かっては兵庫町といい、肴屋たちが住んでおり、家康にたびたび肴を差し出して金をもらったことから肴町と改めたという。現在の神楽坂五丁目である。
 四谷の地域は、現在の新宿通り(甲州街道)は荒涼とした一本道にすぎず、左右ともやぶが深かった。
 民家が四軒あって、鳴子(西新宿)高井戸方面より来る旅人の休息所になっていたという。
 茶屋、布屋、梅屋、保久屋の四軒(四ッ屋)で、これから四谷の地名が起こったという俗説がある。
 当時の江戸城は、粗末で荒れはてており、城内にある家はかやぶきといった有様であった。
 江戸城の構築、城下町としての市街の整備等は当時急務とされたが、それが大々的に行なわれるようになったのは、慶長八年(一六〇三)、家康が征夷大将軍として江戸に幕府を開いてから以後である。

 江戸が幕府の所在地として開拓され、市街の建設が進むにつれて、全国から人の出入りが頻繁となり、城の大手を流れている大川に橋がなくては不便であると、木橋がかけられた。 これが日本橋である。
 慶長九年(一六○四)に、この日本橋を起点として、全国統制、経済交流を目的に五街道を定めた。
 その一つが甲州街道であり、のちに新宿の発展に深いかかわりを持つようになる。
 街道には一里塚を築いたが、天竜寺(新宿四丁目)に甲州街道の一里塚があった。
 江戸の町数はのちに一七〇〇近くに達するが、寛永(かんえい)頃までに開かれた約三〇〇町は、古町といって特別の待遇を受けた。
 その町人は将軍の代替りのとき、城中で催される猿楽の見物を許される特権を与えられた。
 新宿区内でのこの古町は四谷伝馬(でんま)(四谷丁二・三丁目)、市谷田町、船河原町の三町のみで、古町の大部分は日比谷、日本橋などの中心部に多い。


一里塚のあった地に建つ天竜寺

     2 江戸城建設と寺社の移転 top

 江戸市街の建設が一段落すると、江戸城の本格的な構築に着手する。
 起工は慶長一一年(一六〇六)三月一日で、一応の完成をみたのは同一二年である。
 この工事に関連して郭内の民家の大部分は郭外に移され、郭内は幕府に仕える有力な諸大名の邸宅地にあてられた。
 また、市街地建設による神田台開拓では、宝泉寺、竜門寺が田安(たやす)から牛込へ、長源寺、宗泰院、長泰寺などが麹町(千代田区)より移された。
 さらに、寛永一一年(一六三四)には、城の西北の外堀構築の敷地にあたるので、麹(こうじ)町付近より寺社の集団的な移転が行なわれている。
 すなわち、宝蔵院、安楽寺、勝興寺、宗福寺、妙行寺、永心寺、安禅寺、正応寺等々、現在の須賀町、若葉二丁目に集中している寺院がそれで、かっては寺町と呼ばれていた。
 ついで一二年には、市内の寺町全部を撤去して赤坂・市谷方面に引き移した。
 仏性寺、宝竜寺、鳳林(ほおりん)寺、久成寺、千手(せんじゅ)院、浄輪寺、多聞院の七つの寺は牛込門外堀付近から移されたもので、そこは牛込七軒寺町と呼ばれた。 現在の弁天町である。

 さて、城郭の規模、市街・寺社・邸宅の地域配置を定める大工事である江戸城総構築造は、寛永一三年(一六三六)に起工した。
 この時、新たに掘開したのは四谷・牛込方面の外堀である。
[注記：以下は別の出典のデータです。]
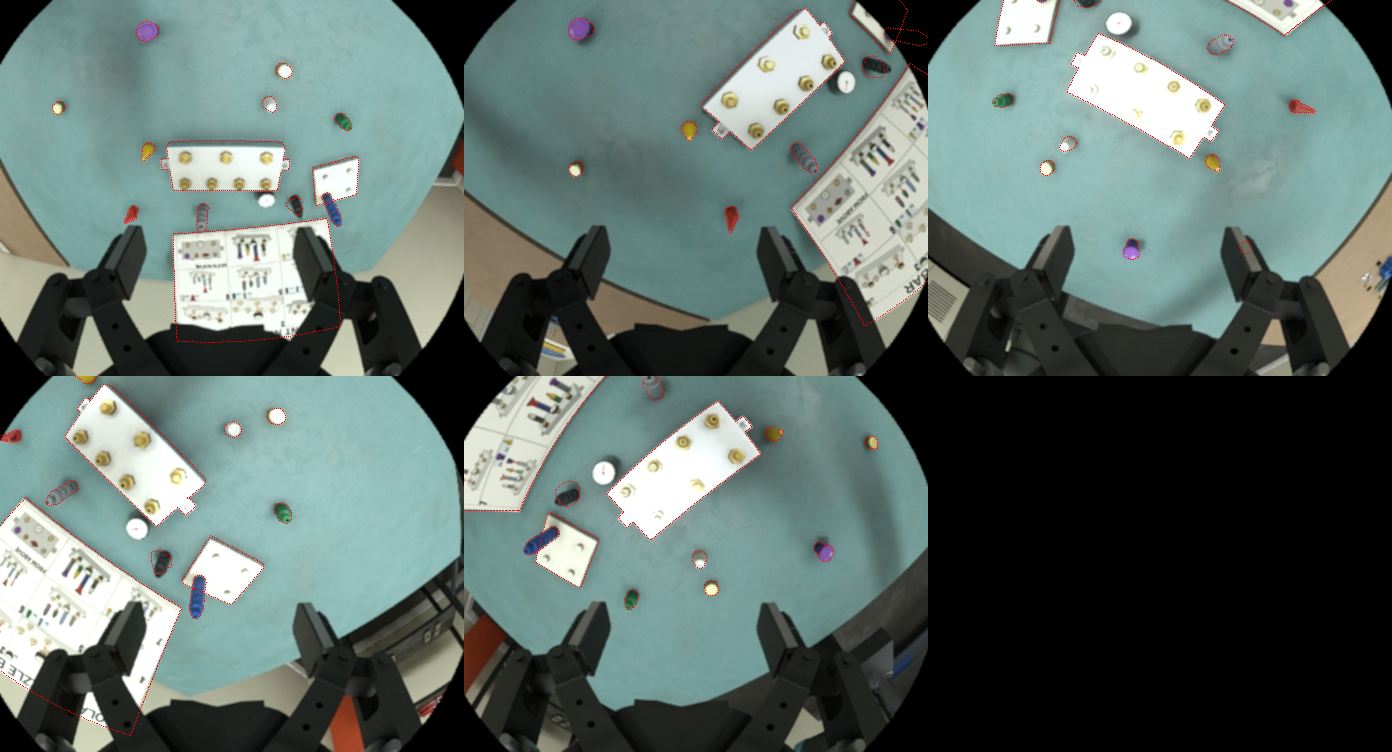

窪地、渓谷を利用した。
 堀の岸は石垣で築き、要所には城門を設けた。
 赤坂、四谷、市谷、牛込、小石川、筋違(すじちがい)、浅草に各城門が設けられた。
 見付(みつけ)といって、城内の番兵の見張所である。
 現在も国電四ッ谷駅わきにその石垣の一部を見ることができる。
 これらの寺社の移転やその門前にできる町屋は、四谷、牛込の性格をかえるものであり、それまで近郊として置かれていた地域が、江戸の一部に組入れられ、市街の一環としての規模を持つことになったのである(なお、寺院の起立、移転等は付録の寺院一覧を参照されたい)


新宿・千代田区境の江戸城外堀跡(国指定の史跡)

     3 明暦(めいれき)の大火以後 top

 明暦三年(一六五七)一月一八日、本郷丸山本妙寺から出た火事は、烈風にあおられてたちまち四方に燃えひろがった。
 俗にいう「振袖(ふりそで)火事」である。

 火元の本妙寺の檀家(だんか)である商家の娘が死に、その棺をかけるのに使った振袖が再三奇怪な事件を起こすので本堂の前で焼捨てたところ、本堂に燃え移ったという伝説による。
 この火災で江戸市中の三分の二を焼き、加えて大雪の襲来もあって餓死する者も多かった。 およそ十万もの生命が失われたという。
 そこで幕府は、各種の対策をこうじ、町の復旧に力をそそぐと共に、防火都市建設の必要にもせまられたのである。
 正確な江戸総地図を作製して都市計画をたてた。
 諸大名の屋敷地を城外に移し、寺院の整理をし、郭外へ移した。巨大な建造物が飛火の大きな原因となったからである。
 また、防火地帯、空地をつくって火をそこでくい止めるのを目的とした火除明地(ひよけあきち)を設けた。
 新宿区内では、岩戸町、市谷田町四丁目、新堀江町(三栄町)に設けられた。
 新宿区域内は、この大火を免れたため移ってきた町人も多かったと思われる。 牛込津久戸門内、牛込弐十人町(原町二丁目)に町屋ができ、四谷伝馬町三丁目(四谷三丁目)にはこの頃より畳職を営む者がでてきた。
 明暦大火以後、外堀周辺に居住者が増加するのである。


岩戸町の火除明地

    4 神田上水と玉川上水 top

 新宿区と中野区境、そして下落合辺を通ってほぼ文京・豊島区境を流れる川を神田川という。
 武蔵野の一隅に建設された江戸の悩みは、飲料水の乏しいことであった。
 家康入国の天正一八年(一五九〇)に、飲料水獲得のため家臣の大久保藤五郎忠行に水源の調査を命じた。
 藤五郎は、さっそく水源の調査に当り、井の頭(いのがしら)池の水が清潔で豊富なることを発見し、上水道の掘開に着手した。
 しかし、正確な掘間技術や完成年月は不明である。
 井の頭池から流れ出して、善福寺(ぜんぷくじ)池、妙正寺(みょうしょうじ)(杉並区)から流出する善福寺川。妙正寺川と落合村で落ち合い、目白台下の大洗堰(おおあらいぜき)でせき止め、一部は小日向(こひなた)台下から水戸家屋敷(現、後楽園付近)に引き、御茶の水堀上を木樋を渡して神田・日本橋方面に供給したので、神田上水といわれたのである。

玉川兄弟の功績をたたえる上水記念碑(内藤町87)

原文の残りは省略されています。